Year: 2016, Volume: 17, Issue: 96, Pages: 1−37
We formulate a new variant of the problem of planning in an unknown environment, for which we can provide algorithms with reasonable theoretical guarantees in spite of large state spaces and time horizons, partial observability, and complex dynamics. In this variant, an agent is given a collection of example traces produced by a reference policy, which may, for example, capture the agent's past behavior. The agent is (only) asked to find policies that are supported by regularities in the dynamics that are observable on these example traces. We describe an efficient algorithm that uses such
common sense knowledge reflected in the example traces to construct decision tree policies for goal-oriented factored POMDPs.
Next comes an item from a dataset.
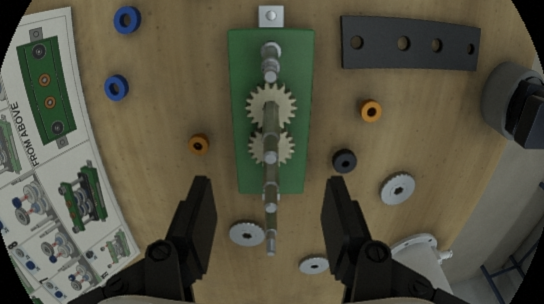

More precisely, our algorithm (provably) succeeds at finding a policy for a given input goal when (1) there is a CNF that is almost always observed satisfied on the traces of the POMDP, capturing a sufficient approximation of its dynamics and (2) for a decision tree policy of bounded complexity, there exist small- space resolution proofs that the goal is achieved on each branch using the aforementioned CNF capturing the
common sense rules. Such a CNF always exists for noisy STRIPS domains, for example. Our results thus essentially establish that the possession of a suitable exploration policy for collecting the necessary examples is the fundamental obstacle to learning to act in such environments.